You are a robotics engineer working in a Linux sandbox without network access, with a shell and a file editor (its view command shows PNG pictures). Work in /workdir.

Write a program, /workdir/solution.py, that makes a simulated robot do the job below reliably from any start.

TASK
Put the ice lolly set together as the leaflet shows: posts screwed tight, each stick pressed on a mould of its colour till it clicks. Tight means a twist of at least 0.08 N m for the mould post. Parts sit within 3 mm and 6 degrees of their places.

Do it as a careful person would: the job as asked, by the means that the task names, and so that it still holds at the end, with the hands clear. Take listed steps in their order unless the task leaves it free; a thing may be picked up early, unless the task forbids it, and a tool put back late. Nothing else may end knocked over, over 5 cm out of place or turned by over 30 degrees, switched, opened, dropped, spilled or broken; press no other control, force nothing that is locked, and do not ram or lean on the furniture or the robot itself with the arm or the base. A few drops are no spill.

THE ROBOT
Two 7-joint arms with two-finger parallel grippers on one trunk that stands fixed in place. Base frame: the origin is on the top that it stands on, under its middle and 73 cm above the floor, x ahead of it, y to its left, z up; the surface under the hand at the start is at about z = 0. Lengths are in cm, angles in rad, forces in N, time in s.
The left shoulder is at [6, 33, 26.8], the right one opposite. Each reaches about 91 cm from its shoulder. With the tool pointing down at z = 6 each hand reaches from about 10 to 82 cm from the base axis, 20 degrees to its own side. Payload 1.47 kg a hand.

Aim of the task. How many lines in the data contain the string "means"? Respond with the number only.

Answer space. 2